ISED’s Lætitia Delmau, left, poses with colleague Jeff Delashmitt of ORNL’s Physical Science Directorate, who nominated her for the national Glenn T. Seaborg Actinide Separations Award. Credit: ORNL, U.S. Dept. of Energy
ISED’s Lætitia Delmau, left, poses with colleague Jeff Delashmitt of ORNL’s Physical Science Directorate, who nominated her for the national Glenn T. Seaborg Actinide Separations Award. Credit: ORNL, U.S. Dept. of Energy

Lætitia H. Delmau, a distinguished researcher and radiochemist at Oak Ridge National Laboratory, has received the 2024 Glenn T. Seaborg Actinide Separations Award. 

Delmau was presented with the award May 15 at the 47th Actinide Separations Conference in Petaluma, California. The annual award honors U.S. scientists and engineers who have made outstanding and lasting contributions to the development and application of actinide separations process and methodology. Actinides are the series of 15 metallic elements from 89, oractinium, to 103, lawrencium, on the periodic table. They are challenging to separate, not only because they are radioactive, but also because the heavier actinides are extremely unstable and must be created, since they do not occur in nature.

Jeff Delashmitt of the Chemical Sciences Division in ORNL’s Physical Science Directorate, who nominated Delmau for the Seaborg Actinide Separations Award, said that although Delmau doesn’t often promote her own work, it’s “significant and important.” 

“Behind the scenes, she is a major driver of some of ORNL’s largest and most prestigious isotope programs,” Delashmitt said. “Through her research, method development and actinide separation protocols, she is pushing the science forward in real-world isotope processing.”

Delmau’s own accomplishments in the field are many. The process she helped develop to remove cesium-137 from high-level waste at the Savannah River Site was implemented and is still used today. Delmau received the DOE Secretary’s Achievement Awards in 2013 as part of the Salt Waste Disposal Technologies Team, and she was part of the Critical Material Institute and the Fuel Cycle Research and Development Program, orSTAAR, focusing on separations, solvent extraction or ion exchange. She received a second DOE Secretary’s Achievement Award in 2022, as part of the Mars 2020 Perseverance Rover Radioisotope Power Systems Team. 

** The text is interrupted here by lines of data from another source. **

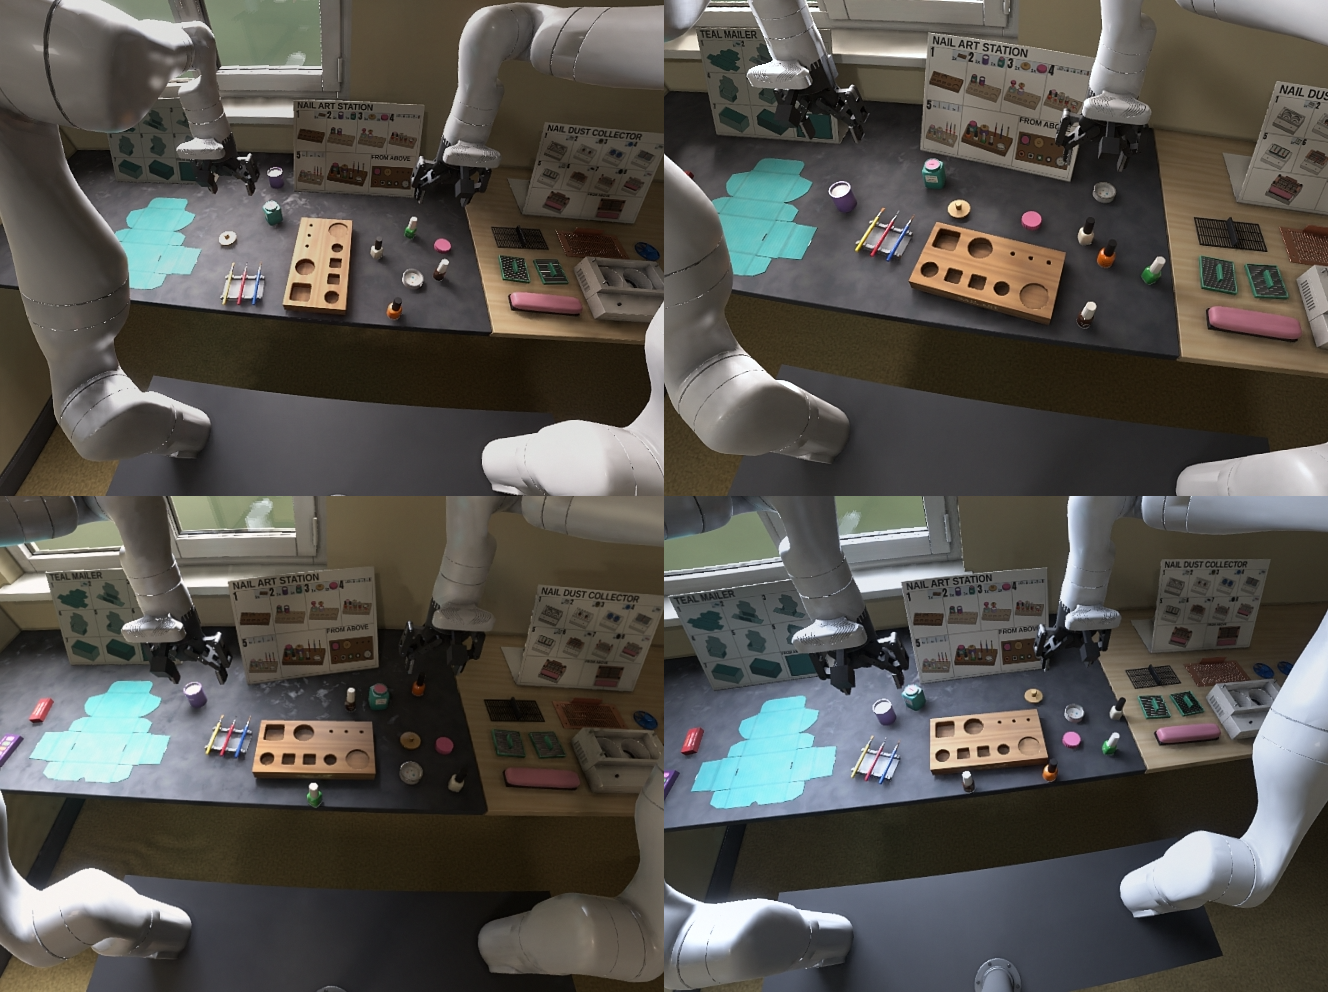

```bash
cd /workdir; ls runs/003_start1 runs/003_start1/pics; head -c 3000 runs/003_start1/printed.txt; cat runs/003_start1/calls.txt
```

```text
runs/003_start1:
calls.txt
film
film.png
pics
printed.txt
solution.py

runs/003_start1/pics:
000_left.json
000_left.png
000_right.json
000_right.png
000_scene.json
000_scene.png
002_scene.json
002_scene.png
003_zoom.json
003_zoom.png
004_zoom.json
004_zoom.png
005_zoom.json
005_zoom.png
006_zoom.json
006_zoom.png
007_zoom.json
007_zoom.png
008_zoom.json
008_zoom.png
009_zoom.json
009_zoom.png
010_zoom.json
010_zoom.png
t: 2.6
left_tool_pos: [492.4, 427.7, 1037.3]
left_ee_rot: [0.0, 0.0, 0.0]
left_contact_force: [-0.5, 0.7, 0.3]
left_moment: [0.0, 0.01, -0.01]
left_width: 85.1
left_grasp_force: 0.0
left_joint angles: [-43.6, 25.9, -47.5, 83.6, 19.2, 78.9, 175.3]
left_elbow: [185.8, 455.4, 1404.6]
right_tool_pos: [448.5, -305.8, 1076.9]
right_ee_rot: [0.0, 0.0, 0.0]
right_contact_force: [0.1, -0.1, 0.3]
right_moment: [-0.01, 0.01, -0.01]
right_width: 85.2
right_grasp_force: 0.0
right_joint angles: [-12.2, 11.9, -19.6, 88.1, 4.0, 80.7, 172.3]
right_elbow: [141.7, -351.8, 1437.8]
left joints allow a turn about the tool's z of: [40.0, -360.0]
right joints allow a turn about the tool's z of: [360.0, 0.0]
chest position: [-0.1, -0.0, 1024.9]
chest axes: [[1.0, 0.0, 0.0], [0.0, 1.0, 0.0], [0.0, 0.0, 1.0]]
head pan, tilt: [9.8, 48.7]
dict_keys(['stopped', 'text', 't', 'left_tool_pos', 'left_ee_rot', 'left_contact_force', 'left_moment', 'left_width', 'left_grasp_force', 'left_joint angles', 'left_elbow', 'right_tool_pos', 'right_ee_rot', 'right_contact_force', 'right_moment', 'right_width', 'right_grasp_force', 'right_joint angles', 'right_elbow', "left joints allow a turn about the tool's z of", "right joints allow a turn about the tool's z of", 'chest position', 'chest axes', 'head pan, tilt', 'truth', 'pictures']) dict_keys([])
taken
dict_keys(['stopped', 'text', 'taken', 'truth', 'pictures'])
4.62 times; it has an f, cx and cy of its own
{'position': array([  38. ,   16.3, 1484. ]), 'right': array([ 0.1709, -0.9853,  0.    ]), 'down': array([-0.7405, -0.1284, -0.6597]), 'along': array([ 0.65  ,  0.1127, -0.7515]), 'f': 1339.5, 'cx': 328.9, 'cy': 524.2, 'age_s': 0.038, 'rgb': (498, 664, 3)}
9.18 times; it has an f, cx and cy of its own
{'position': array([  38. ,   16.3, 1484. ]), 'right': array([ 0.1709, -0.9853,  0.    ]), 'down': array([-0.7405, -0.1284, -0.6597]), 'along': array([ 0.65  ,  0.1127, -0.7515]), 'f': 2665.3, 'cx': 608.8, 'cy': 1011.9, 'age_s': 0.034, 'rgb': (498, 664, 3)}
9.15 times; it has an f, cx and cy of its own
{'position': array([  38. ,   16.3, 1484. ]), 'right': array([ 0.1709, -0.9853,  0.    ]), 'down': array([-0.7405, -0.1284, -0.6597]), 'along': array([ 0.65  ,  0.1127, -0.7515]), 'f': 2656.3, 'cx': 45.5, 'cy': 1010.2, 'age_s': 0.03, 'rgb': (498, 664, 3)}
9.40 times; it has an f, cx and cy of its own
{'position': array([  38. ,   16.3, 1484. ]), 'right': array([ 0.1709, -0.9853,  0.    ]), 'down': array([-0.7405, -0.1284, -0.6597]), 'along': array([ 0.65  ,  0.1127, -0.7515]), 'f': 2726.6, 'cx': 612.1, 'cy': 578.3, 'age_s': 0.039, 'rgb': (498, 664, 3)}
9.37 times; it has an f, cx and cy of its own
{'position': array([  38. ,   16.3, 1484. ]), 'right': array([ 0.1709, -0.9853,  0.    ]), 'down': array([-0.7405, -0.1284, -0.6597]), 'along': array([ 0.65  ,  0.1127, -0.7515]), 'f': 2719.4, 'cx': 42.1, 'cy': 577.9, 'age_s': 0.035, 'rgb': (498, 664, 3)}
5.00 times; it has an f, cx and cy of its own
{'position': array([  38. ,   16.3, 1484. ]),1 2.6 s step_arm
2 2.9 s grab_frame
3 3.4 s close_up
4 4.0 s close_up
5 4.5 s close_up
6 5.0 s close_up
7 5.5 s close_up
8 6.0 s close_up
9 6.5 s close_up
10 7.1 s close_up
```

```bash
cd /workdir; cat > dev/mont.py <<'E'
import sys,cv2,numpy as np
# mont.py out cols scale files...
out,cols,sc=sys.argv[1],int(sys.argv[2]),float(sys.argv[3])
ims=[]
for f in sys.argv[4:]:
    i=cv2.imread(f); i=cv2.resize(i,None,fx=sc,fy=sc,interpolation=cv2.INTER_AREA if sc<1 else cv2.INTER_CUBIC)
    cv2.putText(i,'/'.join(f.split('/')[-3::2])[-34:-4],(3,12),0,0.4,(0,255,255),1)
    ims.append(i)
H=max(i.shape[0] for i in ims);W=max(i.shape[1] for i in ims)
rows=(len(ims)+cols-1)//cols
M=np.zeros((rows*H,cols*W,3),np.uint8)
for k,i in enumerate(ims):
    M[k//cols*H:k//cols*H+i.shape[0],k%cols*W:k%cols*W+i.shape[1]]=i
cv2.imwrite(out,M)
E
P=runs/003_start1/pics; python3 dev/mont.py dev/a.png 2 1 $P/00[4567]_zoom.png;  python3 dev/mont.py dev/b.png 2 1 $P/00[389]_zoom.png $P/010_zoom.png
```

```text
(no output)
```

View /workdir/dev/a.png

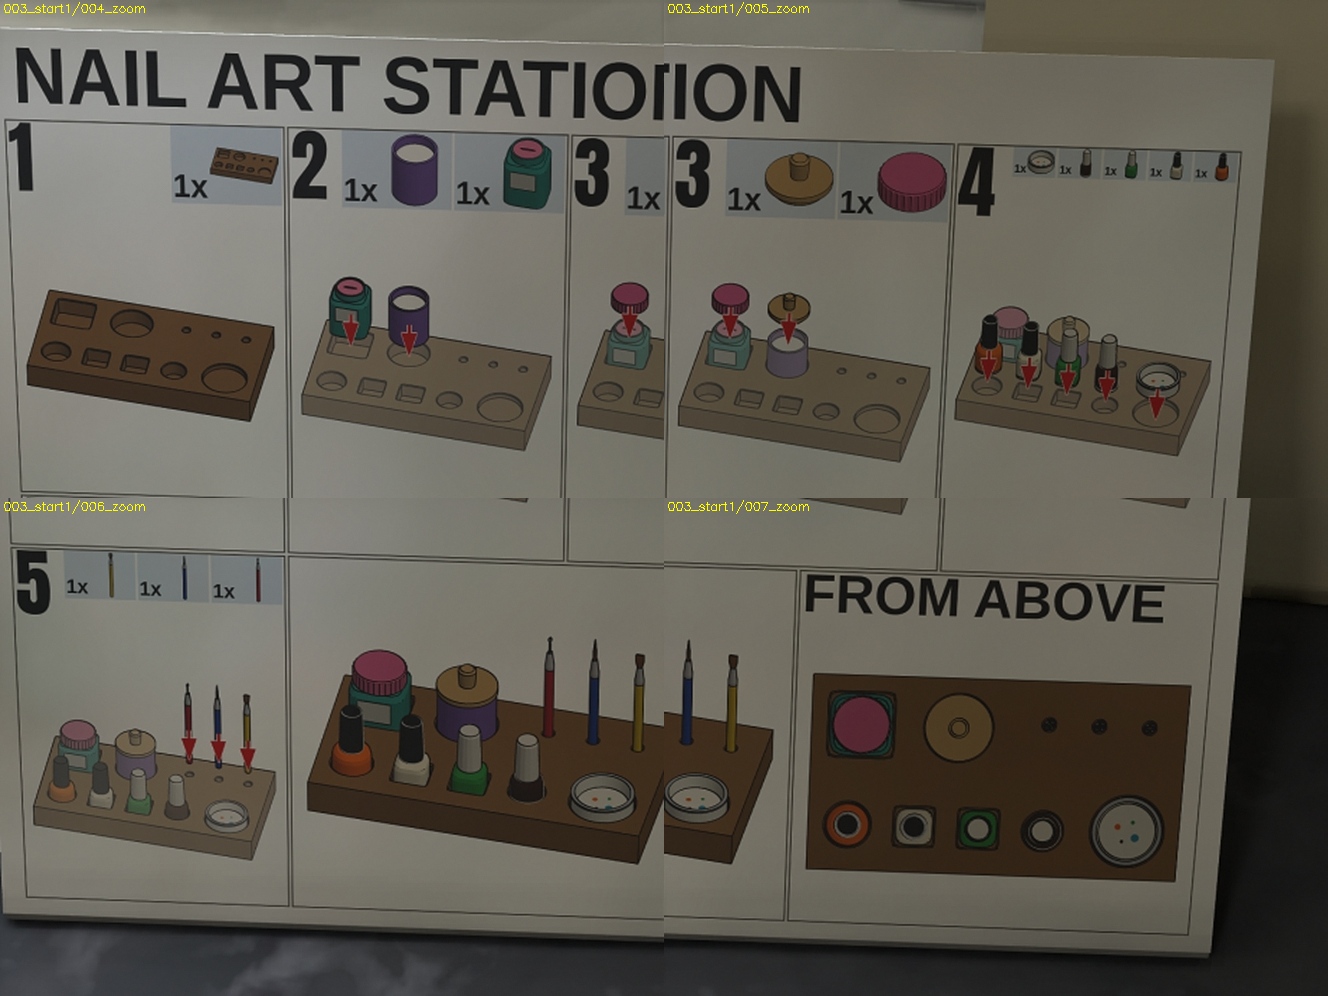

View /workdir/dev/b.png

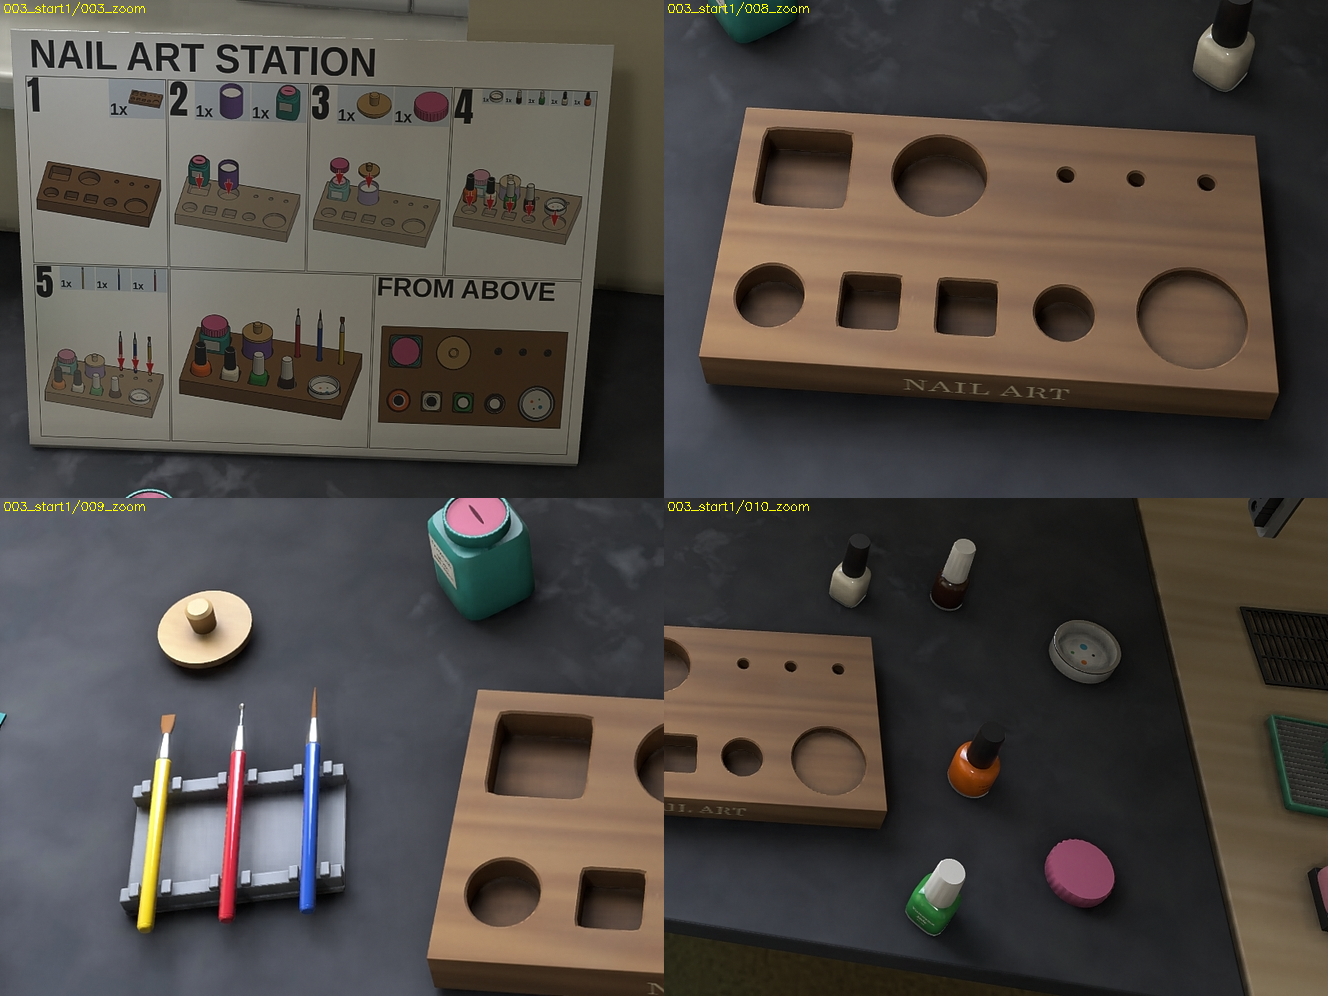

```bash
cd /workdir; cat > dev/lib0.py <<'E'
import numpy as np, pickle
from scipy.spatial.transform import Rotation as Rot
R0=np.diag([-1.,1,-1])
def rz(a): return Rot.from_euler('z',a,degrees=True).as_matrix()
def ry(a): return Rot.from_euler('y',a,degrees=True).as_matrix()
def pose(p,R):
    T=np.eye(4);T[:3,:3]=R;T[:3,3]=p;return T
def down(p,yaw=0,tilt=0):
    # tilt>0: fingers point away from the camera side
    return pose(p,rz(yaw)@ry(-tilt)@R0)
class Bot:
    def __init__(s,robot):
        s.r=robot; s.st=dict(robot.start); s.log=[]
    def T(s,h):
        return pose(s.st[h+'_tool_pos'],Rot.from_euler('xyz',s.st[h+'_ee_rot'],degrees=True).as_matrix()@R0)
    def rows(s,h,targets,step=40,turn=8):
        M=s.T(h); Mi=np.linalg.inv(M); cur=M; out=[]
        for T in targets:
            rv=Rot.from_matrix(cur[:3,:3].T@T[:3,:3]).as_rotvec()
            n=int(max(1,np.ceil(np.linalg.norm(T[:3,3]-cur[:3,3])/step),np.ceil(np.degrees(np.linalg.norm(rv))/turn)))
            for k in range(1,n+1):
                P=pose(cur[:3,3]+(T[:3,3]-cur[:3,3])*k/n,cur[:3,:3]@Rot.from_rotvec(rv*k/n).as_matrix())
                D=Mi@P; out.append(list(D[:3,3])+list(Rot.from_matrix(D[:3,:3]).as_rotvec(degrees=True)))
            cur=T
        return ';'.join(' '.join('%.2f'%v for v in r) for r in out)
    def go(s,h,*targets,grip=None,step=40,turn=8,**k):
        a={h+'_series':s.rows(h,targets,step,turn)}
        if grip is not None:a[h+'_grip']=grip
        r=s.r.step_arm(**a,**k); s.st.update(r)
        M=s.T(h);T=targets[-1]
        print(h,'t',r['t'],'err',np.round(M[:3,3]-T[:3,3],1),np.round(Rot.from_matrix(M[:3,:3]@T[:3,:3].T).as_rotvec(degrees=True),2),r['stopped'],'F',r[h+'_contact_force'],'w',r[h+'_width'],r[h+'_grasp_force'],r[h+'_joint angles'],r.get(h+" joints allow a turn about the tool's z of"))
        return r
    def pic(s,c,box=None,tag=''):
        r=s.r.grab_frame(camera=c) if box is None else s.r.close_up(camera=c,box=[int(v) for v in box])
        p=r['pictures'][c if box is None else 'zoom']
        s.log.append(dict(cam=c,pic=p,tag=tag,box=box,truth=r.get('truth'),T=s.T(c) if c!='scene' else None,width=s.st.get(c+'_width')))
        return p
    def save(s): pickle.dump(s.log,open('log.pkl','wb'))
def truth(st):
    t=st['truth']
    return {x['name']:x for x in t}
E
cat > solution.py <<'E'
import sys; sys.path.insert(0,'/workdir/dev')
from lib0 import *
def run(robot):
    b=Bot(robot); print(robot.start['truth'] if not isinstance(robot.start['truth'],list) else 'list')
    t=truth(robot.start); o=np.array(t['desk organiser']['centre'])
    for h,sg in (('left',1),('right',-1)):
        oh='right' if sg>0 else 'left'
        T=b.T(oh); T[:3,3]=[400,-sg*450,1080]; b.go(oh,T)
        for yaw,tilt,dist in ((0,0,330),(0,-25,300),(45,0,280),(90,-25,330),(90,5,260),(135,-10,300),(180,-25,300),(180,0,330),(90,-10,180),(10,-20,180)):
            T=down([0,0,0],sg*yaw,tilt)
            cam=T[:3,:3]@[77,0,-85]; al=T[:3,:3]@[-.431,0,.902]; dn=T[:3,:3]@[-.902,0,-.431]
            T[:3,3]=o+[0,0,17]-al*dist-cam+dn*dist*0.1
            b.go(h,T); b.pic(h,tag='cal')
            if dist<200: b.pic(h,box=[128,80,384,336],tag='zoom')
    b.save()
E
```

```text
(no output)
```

Behind the scenes, she is a major driver of some of ORNL’s largest and most prestigious isotope programs. Through her research, method development and actinide separation protocols, she is pushing the science forward in real-world isotope processing. - Jeff Delashmitt

Lætitia Delmau, left center, receives the national Glenn T. Seaborg Actinide Separations Award from Idaho National Laboratory’s Peter Zulupski, right center, at the 47th Actinide Separations Conference, for which Zulupski was chair. Looking on are two previous award recipients, Greg Lumetta of Pacific Northwest National Laboratory, left, and Tracy Rudisill of Savannah River National Laboratory, right.
Lætitia Delmau, left center, receives the national Glenn T. Seaborg Actinide Separations Award from Idaho National Laboratory’s Peter Zulupski, right center, at the 47th Actinide Separations Conference, for which Zulupski was chair. Looking on are two previous award recipients, Greg Lumetta of Pacific Northwest National Laboratory, left, and Tracy Rudisill of Savannah River National Laboratory, right. Credit: ORNL, U.S. Dept. of Energy

Delmau joined ORNL in 1997 as a postdoctoral researcher and was hired into the Chemical Services Division of the Physical Science Directorate in 2000. In 2014, she moved to the Radioisotope Science and Technology Division of what is now the Isotope Science and Engineering Directorate.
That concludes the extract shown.